Fra i fattori che alimentano la congestione delle carceri, la durata dei processi e le "gravi carenze" intrinseche al sistema carcerario nazionale che determinano condizioni "disumane". A questo si aggiunge un budget insufficiente, che non è nemmeno in grado di "rispondere ai bisogni di base dei detenuti" aggiunge il leader cattolico filippino.
Le drammatiche condizioni delle carceri sono inoltre peggiorate da ripetuti abusi di potere da parte delle autorità, che sfociano in casi documentati di maltrattamenti, abusi sessuali, estorsioni dei prigionieri; violenze e vessazioni sono inoltre il risultato della "lotta per la supremazia" fra i vari detenuti, che si associano sovente allo "sfruttamento della manodopera" carceraria per profitto o tornaconto personale.
Le categorie soggette agli abusi sono i giovani, le donne, i vecchi, le persone affette da problemi mentali e i detenuti politici, mentre il carcere da strumento correttivo diventa sempre più spesso luogo di desolazione, privazione, istigazione alla delinquenza.
Il rapporto della commissione dei vescovi filippini giunge in concomitanza con la Settimana che la Chiesa dedica ogni anno alle carceri e alla giustizia.

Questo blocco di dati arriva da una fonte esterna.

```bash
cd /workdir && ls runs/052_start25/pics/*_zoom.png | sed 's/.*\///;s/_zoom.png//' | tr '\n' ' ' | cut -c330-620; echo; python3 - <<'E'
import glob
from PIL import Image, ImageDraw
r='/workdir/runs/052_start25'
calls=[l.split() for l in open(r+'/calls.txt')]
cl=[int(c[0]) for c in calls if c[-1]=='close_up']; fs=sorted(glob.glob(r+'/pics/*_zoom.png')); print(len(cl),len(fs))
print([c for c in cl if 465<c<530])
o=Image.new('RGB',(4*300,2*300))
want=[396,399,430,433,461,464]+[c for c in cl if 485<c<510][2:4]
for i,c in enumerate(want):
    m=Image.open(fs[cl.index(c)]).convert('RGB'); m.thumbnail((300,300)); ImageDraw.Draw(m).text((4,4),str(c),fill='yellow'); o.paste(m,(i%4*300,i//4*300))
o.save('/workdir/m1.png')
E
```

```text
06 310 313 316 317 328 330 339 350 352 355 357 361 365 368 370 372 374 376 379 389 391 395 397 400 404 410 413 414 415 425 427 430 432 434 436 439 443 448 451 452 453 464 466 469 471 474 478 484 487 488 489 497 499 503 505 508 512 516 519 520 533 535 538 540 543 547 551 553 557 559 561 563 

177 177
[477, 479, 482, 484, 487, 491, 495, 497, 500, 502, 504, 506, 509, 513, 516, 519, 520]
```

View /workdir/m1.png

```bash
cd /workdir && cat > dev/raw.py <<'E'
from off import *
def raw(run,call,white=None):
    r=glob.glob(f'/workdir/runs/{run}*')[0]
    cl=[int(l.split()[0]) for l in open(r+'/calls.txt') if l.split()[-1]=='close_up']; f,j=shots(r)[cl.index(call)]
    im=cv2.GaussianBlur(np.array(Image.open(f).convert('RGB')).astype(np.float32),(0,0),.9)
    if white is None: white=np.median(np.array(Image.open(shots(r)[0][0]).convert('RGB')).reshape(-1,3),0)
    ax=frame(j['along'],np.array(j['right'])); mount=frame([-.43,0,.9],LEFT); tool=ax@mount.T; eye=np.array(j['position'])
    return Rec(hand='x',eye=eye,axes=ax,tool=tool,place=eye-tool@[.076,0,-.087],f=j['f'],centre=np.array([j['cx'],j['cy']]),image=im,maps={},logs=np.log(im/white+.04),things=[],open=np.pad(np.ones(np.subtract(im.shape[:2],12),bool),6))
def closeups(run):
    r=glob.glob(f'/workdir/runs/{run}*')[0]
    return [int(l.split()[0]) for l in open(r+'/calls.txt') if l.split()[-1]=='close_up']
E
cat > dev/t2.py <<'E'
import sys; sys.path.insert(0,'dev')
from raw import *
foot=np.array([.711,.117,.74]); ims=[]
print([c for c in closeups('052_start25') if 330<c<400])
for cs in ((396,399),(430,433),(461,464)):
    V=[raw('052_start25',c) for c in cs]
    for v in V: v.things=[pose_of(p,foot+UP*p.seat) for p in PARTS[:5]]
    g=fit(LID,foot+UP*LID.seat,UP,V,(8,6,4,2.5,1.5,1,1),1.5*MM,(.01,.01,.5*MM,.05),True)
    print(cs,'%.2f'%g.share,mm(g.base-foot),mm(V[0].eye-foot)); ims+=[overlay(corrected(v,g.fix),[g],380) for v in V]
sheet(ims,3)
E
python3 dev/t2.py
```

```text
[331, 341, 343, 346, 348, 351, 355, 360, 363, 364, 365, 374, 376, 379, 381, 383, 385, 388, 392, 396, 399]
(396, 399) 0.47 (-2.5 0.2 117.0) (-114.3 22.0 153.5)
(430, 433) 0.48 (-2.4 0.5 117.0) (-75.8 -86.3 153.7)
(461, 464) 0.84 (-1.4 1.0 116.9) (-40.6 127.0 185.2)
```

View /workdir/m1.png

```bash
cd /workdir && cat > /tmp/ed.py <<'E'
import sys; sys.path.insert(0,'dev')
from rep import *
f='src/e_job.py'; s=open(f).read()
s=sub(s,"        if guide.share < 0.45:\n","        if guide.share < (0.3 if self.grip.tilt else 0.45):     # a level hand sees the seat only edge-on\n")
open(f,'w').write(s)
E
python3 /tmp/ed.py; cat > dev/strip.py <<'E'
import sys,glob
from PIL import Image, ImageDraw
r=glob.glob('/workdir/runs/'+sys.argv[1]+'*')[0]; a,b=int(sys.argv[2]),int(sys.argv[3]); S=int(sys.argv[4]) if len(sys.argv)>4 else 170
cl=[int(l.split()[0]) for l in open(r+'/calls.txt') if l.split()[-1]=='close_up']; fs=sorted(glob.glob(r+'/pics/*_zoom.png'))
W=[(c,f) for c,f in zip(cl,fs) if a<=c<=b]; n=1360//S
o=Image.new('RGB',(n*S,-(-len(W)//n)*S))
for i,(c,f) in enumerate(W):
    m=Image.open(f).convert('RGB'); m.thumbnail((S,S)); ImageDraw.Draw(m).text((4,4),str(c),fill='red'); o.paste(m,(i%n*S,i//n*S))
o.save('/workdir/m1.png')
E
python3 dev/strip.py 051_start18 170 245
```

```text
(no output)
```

Per Rodolfo Diamante molti dei problemi sono legati al fatto che il sistema carcerario è tuttora basato su una modalità punitiva, dove l'uso della forza è visto come unico mezzo e si è persa di vista la finalità "correttiva". Anche fra l'opinione pubblica la percezione diffusa è che la pena debba "punire il colpevole", aggiunge l'attivista, dimenticando al contempo l'elemento di recupero e reinserimento sociale.